In your case I am not sure that sort of thing is the best way to go. I think that I would do this by using dynamic libraries. Make a directory that is supposed to contain "plugins" and let the user compile their own. Make your program scan the directory and load each DLL or .so it finds.
Doing it this way means you spend less time writing code compilers and more time actually getting stuff done.
If you can write your dynamic extensions in C (not C++), you might find the Tiny C Compiler to be of use. It's available under the LGPL, it's compatible for Windows and Linux, and it's a small executable (or library) at ~100kb for the preprocessor, compiler, linker and assembler, all of which it does very fast. The downside to that, of course, is that it can't compare to the optimizations you can get with GCC. Another potential downside is that it's X86 only AFAIK.
If you did decide to write assembly, TCC can handle that -- the documentation says it supports a gas-like syntax, and it does support X86 opcodes.
TCC also fully supports ANSI C, and it's nearly fully compliant with C99.

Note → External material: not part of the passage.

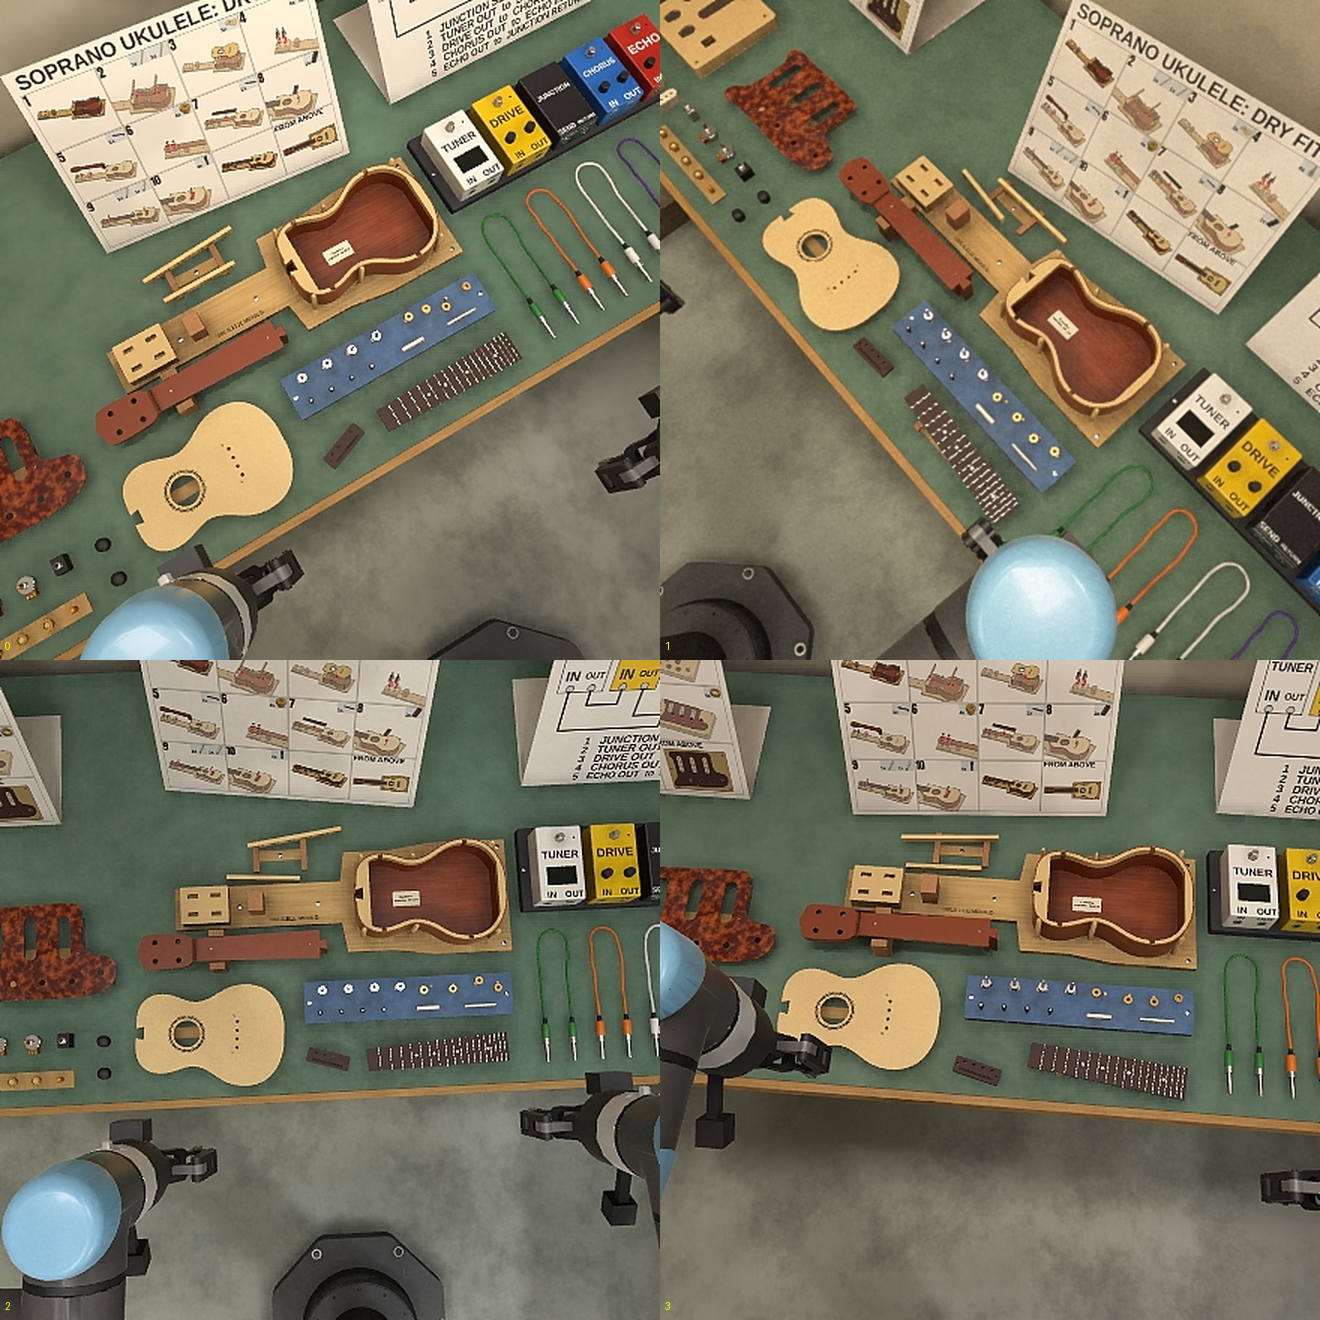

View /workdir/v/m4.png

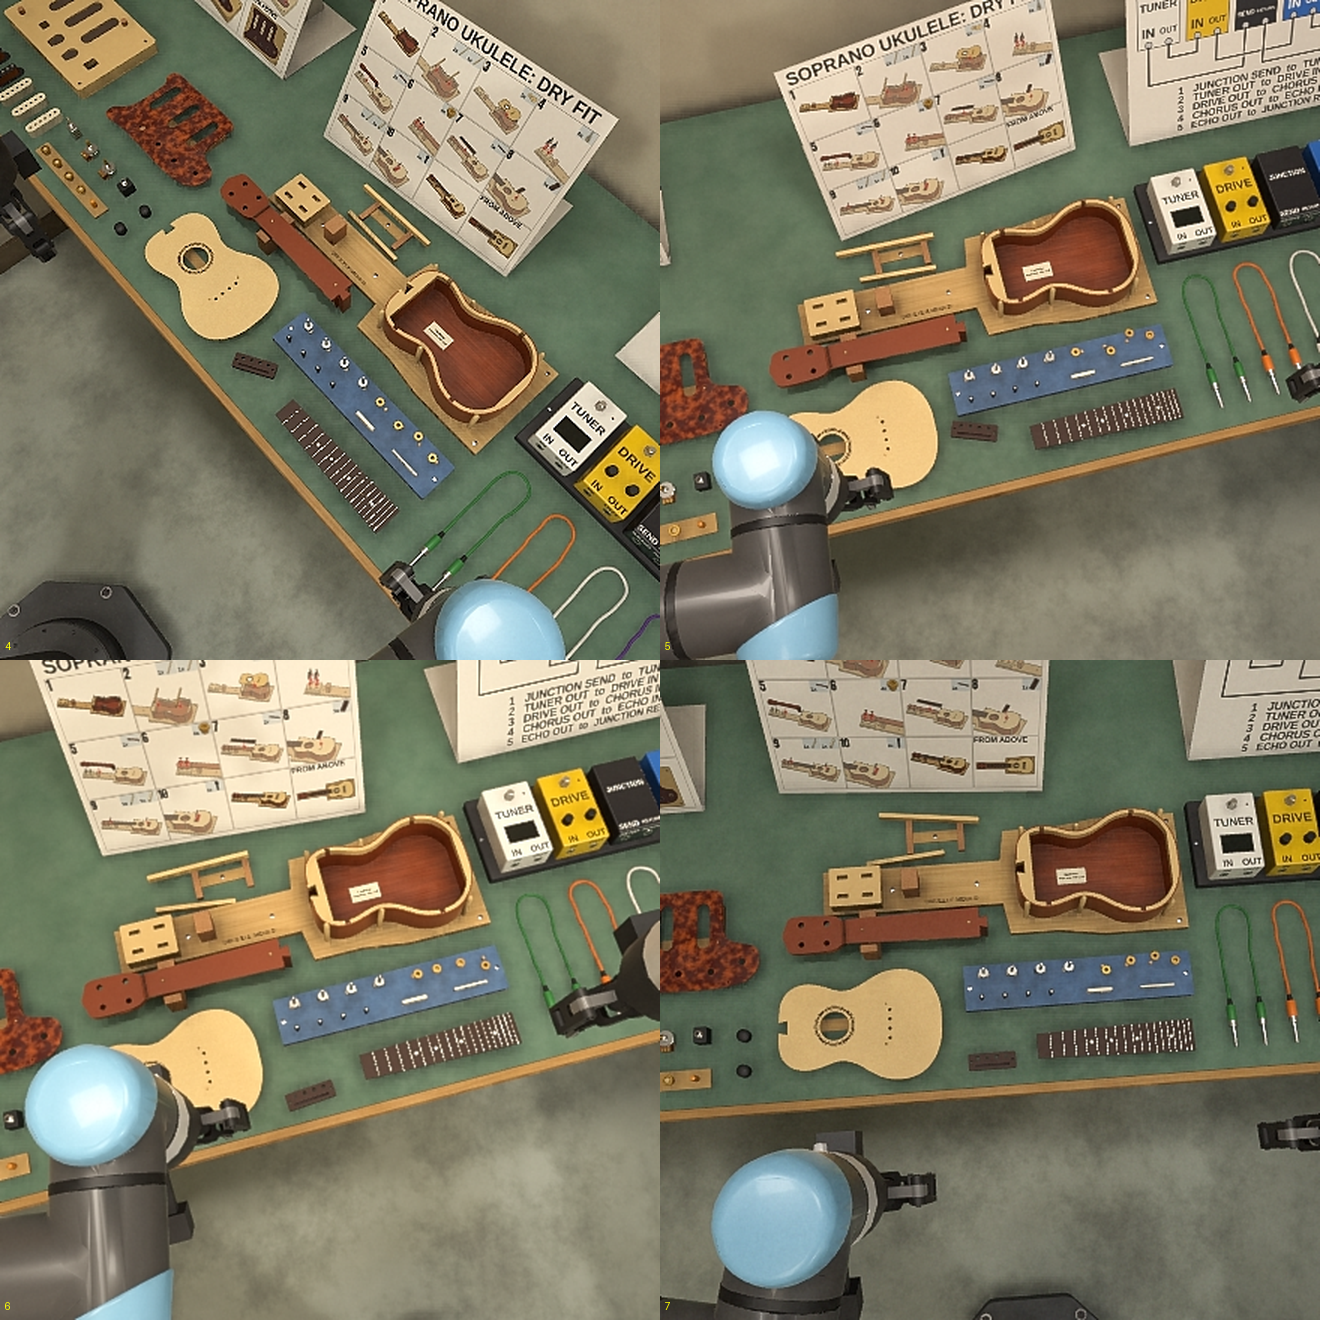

That being said, you could either include TCC as an executable with your application or use libtcc (there's not too much documentation of libtcc online, but it's available in the source package). Either way, you can use tcc to generate dynamic or shared libraries, or executables. If you went the dynamic library route, you would just put in a Render (or whatever) function in it, and dlopen or LoadLibrary on it, and call Render to finally run the user-designed rendering. Alternatively, you could make a standalone executable and popen it, and do all your communication through the standalone's stdin and stdout.
Since you're generating pixels to be displayed on a screen, have you considered using HLSL with dynamic shader compile? That will give you access to SIMD hardware designed for exactly this sort of thing, as well as the dynamic compiler built right into DirectX.
LLVM should be able to do what you want to do. It allows you to form a description of the program you'd like to compile in an object-oriented manner, and then it can compile that program description into native machine code at runtime.
Nanojit is a pretty good example of what you want. It generates machine code from an intermediate langauge. It's C++, and it's small and cross-platform. I haven't used it very extensively, but I enjoyed toying around just for demos.
Spit the code to a file and compile it as a dynamically loaded library, then load it and call it.
Is there are reason why you can't use a GPU-based solutions? This seems to be screaming for one.